Поднялся сидевший в президиуме секретарь парткома, полковник и обратился к кому-то в зале:

— Капитан Иванов, незрелое мнение о сокращении доклада райкома комсомола является незрелым мнением лейтенанта Сидорова или незрелым мнением всего вашего отделения.

Капитан Иванов (фамилии я, естественно, привожу условные) четко отрапортовал:

— Предложение о сокращении доклада райкома комсомола является незрелым мнением лейтенанта Сидорова.

И мне пришлось читать весь доклад.

467. Обед у министра без министра

После доклада в Министерстве охраны общественного порядка меня пригласили отобедать.

Вел на обед секретарь парткома. Мы прошли через несколько коридоров, спустились на лифте и попали в маленькую комнату, где был сервирован стол на четырех человек. За стол сели секретарь парткома, секретарь комитета комсомола и я. Четвертое место оставлялось пустым.

— Это для министра, — объяснил секретарь парткома.

Подали закуску. Потом первое. Подали первое и отсутствующему министру.

— Министр задерживается? — спросил я.

— Нет, он в Ташкенте.

— Так он вряд ли придет, — высказал я предположение.

— Вряд ли, — согласился секретарь парткома.

В это время отсутствующему министру принесли второе.

— Так зачем это? — я показал на блюдо.

— На всякий случай, — спокойно ответил секретарь парткома.

Через много лет я встретился с Тикуновым. Тогда он был послом в Камеруне.
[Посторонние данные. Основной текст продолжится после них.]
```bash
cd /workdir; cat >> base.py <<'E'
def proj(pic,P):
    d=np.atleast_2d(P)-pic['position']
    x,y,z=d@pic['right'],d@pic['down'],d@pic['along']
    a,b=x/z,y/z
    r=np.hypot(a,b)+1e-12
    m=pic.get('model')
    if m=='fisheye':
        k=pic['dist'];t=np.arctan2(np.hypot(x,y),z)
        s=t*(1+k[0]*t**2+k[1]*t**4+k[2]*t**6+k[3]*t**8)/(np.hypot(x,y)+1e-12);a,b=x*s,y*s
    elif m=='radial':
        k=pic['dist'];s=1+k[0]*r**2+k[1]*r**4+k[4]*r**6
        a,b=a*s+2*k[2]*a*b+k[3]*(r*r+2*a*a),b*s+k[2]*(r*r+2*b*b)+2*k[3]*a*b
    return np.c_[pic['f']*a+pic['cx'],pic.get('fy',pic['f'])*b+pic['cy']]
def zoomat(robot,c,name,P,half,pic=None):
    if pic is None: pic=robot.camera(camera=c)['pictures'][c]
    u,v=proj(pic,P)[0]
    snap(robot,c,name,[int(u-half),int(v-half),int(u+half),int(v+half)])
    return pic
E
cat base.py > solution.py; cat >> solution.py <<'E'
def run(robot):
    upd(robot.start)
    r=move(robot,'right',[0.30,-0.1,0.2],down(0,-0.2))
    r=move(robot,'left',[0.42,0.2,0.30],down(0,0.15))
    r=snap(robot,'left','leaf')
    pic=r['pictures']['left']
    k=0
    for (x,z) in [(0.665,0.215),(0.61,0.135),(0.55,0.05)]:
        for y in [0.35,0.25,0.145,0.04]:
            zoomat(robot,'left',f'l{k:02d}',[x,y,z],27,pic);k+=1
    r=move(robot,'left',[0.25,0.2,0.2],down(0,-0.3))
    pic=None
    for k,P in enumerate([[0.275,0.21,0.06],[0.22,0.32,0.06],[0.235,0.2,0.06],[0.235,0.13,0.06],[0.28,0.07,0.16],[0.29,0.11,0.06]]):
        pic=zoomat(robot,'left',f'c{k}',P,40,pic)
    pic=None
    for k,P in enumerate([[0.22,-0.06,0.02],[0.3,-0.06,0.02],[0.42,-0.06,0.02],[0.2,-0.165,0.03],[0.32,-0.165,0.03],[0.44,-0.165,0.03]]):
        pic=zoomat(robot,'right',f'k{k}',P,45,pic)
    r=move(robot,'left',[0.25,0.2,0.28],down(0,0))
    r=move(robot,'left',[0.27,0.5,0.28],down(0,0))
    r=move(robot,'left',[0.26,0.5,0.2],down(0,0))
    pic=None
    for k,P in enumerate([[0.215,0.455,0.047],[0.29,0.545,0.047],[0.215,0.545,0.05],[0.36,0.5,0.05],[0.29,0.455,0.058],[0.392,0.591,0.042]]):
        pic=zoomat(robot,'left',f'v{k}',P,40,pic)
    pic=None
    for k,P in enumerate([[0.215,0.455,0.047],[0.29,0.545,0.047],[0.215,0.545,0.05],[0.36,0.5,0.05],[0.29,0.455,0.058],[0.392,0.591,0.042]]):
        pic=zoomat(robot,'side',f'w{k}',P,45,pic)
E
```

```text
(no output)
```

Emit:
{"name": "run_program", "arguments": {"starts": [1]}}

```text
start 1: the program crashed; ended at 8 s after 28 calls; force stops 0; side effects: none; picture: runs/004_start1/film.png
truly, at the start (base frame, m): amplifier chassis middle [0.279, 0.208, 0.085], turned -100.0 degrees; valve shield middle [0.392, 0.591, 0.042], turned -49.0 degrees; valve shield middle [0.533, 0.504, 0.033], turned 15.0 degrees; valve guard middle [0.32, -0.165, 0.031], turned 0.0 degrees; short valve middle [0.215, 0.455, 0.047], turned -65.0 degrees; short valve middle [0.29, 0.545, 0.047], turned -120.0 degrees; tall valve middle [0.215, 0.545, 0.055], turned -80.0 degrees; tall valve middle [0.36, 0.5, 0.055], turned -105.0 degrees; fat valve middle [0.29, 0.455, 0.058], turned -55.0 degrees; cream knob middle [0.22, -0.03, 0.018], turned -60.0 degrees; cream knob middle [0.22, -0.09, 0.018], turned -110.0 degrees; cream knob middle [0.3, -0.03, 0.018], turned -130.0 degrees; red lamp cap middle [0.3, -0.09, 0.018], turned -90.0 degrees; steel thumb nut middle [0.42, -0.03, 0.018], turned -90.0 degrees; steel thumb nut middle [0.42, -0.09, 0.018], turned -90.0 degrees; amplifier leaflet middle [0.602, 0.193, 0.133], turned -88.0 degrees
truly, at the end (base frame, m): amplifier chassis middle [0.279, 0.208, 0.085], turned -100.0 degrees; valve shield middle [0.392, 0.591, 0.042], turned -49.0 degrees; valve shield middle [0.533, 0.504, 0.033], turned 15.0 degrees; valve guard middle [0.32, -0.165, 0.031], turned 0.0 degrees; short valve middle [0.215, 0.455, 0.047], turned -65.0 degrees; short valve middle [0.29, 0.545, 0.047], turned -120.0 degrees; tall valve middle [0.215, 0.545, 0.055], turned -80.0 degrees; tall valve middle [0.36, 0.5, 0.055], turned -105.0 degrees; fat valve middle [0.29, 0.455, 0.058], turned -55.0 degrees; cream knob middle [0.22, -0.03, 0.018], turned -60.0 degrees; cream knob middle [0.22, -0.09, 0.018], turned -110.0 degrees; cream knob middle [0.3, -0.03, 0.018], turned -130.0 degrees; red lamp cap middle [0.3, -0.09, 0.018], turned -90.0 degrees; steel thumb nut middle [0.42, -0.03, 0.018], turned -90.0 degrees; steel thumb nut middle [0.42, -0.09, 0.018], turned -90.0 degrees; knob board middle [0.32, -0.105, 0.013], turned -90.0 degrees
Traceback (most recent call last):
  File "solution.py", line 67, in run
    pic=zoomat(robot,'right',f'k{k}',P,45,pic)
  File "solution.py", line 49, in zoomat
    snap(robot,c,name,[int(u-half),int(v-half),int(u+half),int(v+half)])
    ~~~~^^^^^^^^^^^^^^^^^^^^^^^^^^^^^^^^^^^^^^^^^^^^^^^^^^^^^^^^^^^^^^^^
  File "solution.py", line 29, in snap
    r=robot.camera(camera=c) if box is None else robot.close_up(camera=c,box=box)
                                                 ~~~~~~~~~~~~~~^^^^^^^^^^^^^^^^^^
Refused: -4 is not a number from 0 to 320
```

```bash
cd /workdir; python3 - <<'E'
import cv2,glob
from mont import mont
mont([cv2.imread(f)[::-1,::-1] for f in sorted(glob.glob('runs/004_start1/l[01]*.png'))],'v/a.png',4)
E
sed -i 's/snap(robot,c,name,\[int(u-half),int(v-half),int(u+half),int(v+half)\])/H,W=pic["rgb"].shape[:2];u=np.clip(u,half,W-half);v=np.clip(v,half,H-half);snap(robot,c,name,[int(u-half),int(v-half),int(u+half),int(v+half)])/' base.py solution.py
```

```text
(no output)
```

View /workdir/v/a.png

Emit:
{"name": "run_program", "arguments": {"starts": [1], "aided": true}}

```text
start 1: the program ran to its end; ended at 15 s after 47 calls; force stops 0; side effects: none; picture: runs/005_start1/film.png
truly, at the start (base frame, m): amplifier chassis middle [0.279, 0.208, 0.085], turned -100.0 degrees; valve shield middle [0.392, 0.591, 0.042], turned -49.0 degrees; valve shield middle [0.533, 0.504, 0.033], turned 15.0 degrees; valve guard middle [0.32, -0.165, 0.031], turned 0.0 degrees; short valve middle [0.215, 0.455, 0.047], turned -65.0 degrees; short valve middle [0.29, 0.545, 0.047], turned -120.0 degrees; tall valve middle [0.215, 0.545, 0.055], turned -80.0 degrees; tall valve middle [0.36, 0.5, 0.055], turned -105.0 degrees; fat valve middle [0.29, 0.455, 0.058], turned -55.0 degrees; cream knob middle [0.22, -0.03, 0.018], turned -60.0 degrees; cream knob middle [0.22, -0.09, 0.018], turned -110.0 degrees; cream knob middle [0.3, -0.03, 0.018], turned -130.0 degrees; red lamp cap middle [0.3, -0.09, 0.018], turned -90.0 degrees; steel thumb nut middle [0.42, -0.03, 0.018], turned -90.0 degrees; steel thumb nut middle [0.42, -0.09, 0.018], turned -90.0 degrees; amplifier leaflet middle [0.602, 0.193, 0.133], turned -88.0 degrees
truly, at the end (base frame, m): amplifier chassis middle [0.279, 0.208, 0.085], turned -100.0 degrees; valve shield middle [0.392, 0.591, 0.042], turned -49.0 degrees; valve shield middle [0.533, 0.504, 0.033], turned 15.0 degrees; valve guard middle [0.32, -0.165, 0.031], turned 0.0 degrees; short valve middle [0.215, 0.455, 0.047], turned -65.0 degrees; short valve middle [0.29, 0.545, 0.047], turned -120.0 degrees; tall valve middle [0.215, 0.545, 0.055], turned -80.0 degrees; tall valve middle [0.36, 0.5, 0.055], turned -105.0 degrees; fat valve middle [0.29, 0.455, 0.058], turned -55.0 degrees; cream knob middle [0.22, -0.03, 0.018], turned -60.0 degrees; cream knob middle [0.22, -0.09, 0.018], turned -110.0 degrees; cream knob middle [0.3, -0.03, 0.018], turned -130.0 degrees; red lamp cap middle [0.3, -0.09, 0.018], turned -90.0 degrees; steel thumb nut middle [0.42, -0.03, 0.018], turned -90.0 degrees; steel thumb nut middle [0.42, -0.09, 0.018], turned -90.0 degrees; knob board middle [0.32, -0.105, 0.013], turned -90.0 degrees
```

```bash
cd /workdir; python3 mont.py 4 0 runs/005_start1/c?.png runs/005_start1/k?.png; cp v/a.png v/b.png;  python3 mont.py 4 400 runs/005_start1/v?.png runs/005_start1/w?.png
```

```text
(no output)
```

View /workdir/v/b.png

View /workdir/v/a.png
Я часто бывал в Камеруне, и он всегда приглашал меня к себе домой.

Однажды я рассказал ему историю с обедом. Он ответил:

— А я иногда неожиданно приезжал.

— Сколько раз? — спросила его жена.

Он подумал и ответил:

— Ни разу.

468. Крах эгоиста

Однажды я явился домой в три часа ночи.

— Заседание бюро затянулось, — объяснил я Ларисе.

По ее лицу я понял, что она не поверила. Но через несколько дней я показал ей «Известия», где был напечатан фельетон «Крах эгоиста», начинавшийся словами: «До двух часов ночи заседали члены бюро Фрунзенского райкома комсомола Москвы».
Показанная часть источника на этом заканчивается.